The National Hospital Insurance Fund (NHIF) will cut down some services offered under its cover.

The services include overseas treatment for special surgeries, rehabilitation for drugs and substance abuse, emergency road evacuation, and imaging services such as X-RAYS, CT scans, and MRI. 

NHIF Chief Executive Officer Peter Kamunyo stated that patients will now be required to exhaust other sources of income before using NHIF to pay for the mentioned services.

“Once the patients exhaust their private cover while seeking treatment for those packages, we will pay the remainder of the fees,” Kamunyu reiterated.

He further explained that paying for the special service would make the current model unsustainable.

According to the Health Financing Reforms Expert Panel Report, the national health fund registered loss when catering for specialized surgery and major surgery.

The average costs per claim range between Ksh263,000 and Ksh86,592 respectively.

In 2018/2019, NHIF paid claims worth Ksh22 billion to private hospitals, Ksh8 billion to mission facilities, and Ksh7 billion to public hospitals.

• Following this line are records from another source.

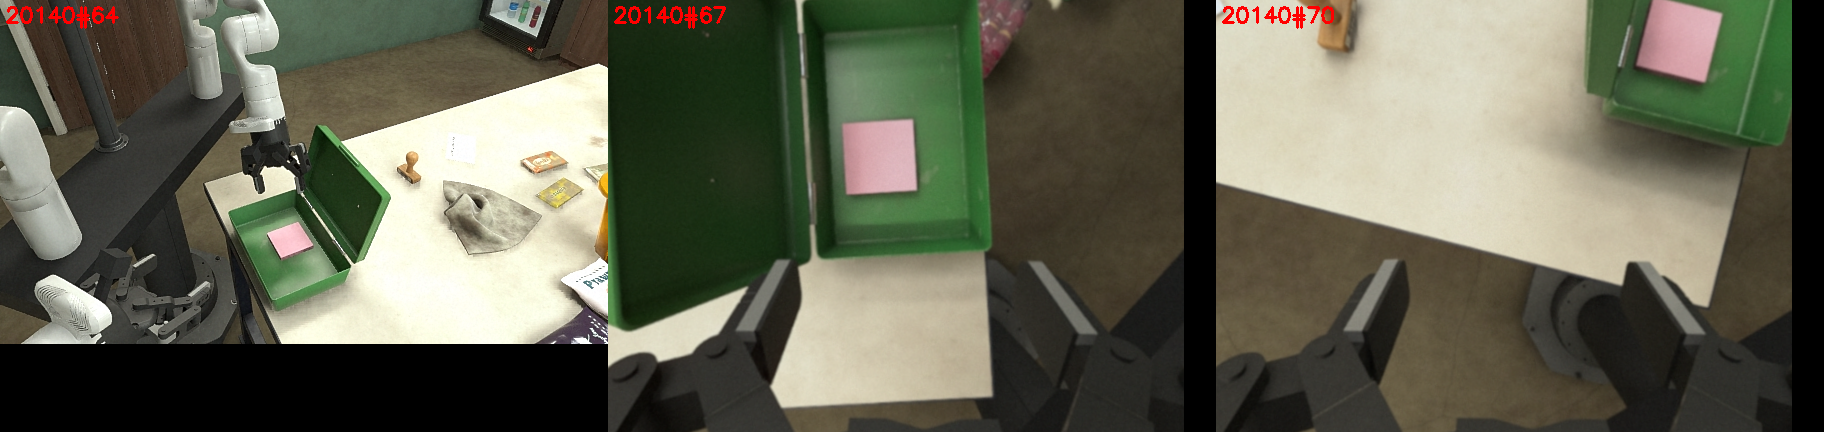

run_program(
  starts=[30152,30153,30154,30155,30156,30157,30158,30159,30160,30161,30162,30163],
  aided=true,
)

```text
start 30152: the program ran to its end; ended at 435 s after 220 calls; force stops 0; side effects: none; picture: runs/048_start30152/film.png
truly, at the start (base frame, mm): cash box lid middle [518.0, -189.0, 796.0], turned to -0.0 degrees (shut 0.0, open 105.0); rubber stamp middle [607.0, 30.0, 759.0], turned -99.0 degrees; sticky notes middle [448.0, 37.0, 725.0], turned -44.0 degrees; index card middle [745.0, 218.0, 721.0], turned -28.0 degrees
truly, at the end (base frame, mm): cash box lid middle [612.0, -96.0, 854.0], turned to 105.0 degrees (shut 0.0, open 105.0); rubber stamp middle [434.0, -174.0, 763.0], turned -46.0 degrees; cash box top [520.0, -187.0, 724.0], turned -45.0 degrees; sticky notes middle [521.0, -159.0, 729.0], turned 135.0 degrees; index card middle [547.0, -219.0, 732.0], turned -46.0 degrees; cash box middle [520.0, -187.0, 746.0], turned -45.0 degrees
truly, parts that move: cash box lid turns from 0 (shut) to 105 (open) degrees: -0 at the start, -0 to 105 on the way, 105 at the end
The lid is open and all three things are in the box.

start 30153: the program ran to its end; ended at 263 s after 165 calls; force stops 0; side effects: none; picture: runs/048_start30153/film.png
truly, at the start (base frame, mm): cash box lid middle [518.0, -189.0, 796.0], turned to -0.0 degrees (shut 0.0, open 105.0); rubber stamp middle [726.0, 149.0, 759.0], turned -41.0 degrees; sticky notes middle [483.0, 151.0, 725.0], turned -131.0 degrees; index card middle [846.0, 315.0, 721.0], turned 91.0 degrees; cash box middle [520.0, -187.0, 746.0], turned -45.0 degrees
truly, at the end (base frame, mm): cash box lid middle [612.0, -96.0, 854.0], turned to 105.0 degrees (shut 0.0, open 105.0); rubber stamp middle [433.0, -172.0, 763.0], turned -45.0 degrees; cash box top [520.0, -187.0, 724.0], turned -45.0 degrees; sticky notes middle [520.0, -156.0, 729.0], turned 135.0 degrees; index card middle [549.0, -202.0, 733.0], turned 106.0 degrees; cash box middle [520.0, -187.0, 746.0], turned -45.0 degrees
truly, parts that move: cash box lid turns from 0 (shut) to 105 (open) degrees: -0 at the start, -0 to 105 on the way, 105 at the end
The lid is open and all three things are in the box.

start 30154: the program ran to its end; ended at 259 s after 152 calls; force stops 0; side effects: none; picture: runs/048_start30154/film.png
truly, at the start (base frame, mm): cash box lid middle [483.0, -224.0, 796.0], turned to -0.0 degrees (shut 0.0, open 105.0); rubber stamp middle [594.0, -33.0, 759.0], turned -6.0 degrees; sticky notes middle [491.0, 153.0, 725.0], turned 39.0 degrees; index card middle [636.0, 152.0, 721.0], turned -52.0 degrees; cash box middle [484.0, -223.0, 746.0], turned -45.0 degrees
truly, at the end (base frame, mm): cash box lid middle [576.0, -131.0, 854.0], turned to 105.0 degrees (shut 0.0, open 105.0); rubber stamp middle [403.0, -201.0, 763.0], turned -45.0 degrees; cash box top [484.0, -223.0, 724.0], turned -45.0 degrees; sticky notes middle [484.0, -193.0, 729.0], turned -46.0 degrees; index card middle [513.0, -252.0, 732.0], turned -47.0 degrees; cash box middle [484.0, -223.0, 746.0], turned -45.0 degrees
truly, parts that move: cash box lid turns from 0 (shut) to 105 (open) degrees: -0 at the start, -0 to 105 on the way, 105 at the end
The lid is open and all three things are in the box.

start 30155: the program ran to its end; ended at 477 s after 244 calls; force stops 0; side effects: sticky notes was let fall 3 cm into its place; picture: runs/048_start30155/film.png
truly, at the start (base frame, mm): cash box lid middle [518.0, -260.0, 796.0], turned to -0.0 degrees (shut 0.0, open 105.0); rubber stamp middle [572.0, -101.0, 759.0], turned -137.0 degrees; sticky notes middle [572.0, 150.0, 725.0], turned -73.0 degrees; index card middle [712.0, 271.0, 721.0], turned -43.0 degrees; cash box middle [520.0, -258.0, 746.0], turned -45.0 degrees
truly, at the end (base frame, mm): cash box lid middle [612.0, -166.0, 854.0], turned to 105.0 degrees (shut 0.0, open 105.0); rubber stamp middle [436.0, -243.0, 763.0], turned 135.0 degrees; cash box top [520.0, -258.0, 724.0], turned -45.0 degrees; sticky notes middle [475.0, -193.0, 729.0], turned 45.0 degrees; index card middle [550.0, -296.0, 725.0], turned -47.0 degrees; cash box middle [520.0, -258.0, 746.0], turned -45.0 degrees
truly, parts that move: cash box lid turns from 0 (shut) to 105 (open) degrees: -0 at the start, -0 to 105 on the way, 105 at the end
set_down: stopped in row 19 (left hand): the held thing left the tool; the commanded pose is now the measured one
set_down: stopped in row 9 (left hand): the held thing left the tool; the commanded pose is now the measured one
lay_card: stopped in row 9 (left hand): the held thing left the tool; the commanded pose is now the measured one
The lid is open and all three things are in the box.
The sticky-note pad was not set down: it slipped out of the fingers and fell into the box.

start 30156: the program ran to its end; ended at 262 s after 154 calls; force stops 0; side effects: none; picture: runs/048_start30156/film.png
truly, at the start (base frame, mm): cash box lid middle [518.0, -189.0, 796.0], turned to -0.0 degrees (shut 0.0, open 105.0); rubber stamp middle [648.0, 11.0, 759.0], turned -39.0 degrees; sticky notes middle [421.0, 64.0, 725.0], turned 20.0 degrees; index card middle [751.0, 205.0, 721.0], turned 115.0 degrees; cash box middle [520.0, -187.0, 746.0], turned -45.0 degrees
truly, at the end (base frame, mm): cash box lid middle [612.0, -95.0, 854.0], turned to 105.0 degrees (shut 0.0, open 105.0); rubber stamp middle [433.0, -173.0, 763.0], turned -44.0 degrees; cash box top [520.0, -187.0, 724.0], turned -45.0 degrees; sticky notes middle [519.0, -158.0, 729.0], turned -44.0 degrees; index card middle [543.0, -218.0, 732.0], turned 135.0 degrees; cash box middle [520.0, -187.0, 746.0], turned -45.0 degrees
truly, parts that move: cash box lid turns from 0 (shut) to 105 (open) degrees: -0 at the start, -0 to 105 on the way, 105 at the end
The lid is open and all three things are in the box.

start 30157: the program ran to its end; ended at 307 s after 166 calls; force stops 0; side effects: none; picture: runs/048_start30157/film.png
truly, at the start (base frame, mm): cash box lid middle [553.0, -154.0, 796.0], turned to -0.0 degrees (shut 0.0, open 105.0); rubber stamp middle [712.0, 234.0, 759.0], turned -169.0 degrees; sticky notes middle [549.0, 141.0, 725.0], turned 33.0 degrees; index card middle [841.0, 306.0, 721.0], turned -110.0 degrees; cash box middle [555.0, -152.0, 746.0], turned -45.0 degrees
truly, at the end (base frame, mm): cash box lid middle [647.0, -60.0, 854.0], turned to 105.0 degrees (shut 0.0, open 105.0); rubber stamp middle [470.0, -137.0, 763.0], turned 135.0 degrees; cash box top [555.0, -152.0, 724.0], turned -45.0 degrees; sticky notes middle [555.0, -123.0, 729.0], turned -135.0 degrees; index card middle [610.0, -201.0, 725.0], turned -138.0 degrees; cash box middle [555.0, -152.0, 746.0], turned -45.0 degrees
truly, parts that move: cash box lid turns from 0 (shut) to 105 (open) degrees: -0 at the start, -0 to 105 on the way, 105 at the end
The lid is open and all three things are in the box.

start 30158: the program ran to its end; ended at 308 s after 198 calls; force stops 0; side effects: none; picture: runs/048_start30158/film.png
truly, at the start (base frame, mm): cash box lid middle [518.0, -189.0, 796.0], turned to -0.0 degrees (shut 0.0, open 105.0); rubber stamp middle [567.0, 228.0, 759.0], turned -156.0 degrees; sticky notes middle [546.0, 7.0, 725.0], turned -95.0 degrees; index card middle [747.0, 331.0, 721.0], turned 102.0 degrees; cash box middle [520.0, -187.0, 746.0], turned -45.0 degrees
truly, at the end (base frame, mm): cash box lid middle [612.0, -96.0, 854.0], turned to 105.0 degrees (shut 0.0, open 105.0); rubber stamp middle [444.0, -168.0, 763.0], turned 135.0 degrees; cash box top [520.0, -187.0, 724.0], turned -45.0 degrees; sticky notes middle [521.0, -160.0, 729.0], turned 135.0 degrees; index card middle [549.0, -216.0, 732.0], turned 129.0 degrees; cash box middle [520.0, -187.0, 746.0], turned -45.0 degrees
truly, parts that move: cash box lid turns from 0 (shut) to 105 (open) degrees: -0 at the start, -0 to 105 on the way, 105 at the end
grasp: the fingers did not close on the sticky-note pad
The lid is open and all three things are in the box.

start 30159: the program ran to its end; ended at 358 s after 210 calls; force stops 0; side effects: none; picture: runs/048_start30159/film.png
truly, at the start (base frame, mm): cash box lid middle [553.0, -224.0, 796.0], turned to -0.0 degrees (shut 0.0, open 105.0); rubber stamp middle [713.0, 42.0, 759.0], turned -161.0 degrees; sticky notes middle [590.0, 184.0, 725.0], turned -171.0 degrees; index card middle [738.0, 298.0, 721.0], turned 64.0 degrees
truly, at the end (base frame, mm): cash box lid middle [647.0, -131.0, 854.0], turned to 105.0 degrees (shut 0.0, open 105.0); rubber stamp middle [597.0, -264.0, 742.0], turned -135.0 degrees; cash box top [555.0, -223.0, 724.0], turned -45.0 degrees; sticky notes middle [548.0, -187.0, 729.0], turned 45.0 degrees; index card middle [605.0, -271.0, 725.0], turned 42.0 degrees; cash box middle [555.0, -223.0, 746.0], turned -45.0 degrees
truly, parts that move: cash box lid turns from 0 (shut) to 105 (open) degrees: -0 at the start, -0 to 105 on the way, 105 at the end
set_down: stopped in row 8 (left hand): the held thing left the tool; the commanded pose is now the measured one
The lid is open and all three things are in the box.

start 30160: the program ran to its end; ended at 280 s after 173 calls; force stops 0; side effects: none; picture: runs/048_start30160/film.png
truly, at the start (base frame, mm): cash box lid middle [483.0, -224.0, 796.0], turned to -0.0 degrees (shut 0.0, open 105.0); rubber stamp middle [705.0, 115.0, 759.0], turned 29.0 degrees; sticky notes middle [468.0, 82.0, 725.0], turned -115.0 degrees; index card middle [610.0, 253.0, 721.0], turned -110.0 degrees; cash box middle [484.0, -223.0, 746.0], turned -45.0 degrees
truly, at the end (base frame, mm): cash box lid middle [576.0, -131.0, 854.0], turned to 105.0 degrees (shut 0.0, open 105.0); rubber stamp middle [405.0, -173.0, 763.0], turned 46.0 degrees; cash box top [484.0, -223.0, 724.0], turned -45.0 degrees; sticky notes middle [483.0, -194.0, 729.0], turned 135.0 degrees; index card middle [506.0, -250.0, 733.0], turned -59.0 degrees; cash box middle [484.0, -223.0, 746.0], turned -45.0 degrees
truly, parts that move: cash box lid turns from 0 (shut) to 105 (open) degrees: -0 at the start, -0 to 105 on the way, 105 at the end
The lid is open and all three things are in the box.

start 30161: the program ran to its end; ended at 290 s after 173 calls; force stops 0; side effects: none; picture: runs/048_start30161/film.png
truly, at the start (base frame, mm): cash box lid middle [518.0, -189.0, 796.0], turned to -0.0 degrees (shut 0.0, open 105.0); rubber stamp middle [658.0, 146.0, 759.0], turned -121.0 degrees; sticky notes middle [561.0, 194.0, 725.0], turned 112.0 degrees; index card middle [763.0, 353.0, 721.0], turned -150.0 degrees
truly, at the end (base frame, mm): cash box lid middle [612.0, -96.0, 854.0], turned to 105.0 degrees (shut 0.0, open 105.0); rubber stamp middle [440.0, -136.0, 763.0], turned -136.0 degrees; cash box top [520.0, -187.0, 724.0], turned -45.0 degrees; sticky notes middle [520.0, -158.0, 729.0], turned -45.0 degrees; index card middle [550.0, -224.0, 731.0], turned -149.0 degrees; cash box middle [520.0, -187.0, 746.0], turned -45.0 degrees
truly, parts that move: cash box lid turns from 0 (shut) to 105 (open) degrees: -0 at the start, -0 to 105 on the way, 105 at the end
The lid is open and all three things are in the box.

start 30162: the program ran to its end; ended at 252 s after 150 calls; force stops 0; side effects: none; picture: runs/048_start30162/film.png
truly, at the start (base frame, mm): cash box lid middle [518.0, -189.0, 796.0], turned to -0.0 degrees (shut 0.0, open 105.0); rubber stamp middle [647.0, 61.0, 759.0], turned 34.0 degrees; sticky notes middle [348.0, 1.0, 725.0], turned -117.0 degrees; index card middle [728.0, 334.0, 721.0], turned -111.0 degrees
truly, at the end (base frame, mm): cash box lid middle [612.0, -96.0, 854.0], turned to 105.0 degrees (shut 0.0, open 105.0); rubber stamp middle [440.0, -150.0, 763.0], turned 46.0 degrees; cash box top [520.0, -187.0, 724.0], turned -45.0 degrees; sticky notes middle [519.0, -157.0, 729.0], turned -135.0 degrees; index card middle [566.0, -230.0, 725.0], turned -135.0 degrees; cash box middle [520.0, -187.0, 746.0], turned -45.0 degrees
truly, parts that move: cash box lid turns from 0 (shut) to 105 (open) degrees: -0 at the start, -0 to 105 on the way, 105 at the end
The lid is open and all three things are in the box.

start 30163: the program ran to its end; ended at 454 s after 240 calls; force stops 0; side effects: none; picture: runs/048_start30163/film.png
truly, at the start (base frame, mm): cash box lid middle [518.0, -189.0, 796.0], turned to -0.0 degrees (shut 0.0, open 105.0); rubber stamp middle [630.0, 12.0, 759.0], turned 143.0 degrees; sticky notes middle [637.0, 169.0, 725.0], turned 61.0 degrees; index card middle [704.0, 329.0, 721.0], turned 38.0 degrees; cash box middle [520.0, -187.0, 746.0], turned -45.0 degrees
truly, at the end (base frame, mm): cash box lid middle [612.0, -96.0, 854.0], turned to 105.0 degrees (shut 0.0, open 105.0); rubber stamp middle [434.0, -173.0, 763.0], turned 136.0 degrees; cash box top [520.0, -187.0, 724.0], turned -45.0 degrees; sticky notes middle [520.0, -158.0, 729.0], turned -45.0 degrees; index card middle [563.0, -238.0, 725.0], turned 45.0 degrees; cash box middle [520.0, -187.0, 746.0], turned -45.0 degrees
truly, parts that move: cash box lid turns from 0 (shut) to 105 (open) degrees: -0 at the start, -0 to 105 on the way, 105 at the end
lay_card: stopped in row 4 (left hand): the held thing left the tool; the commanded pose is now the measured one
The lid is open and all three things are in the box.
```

In the same period, it spent Ksh17.7 billion for specialized treatment including flying patients abroad.

The NHIF boss stated that although the company covers the majority of the country’s population, the maximum contribution stands at Ksh1700 and the average contribution is Ksh500 per person.

“Employees contribute through statutory deductions but half of them pay less than Ksh500, which means half of them pay the same as those in informal sectors,” NHIF CEO remarked.

NHIF raised concern over the high number of Kenyans defaulting on their monthly subscription. Out of 10million subscribers, only 5million duly pay for their remittance with most only paying for the fund when they need it.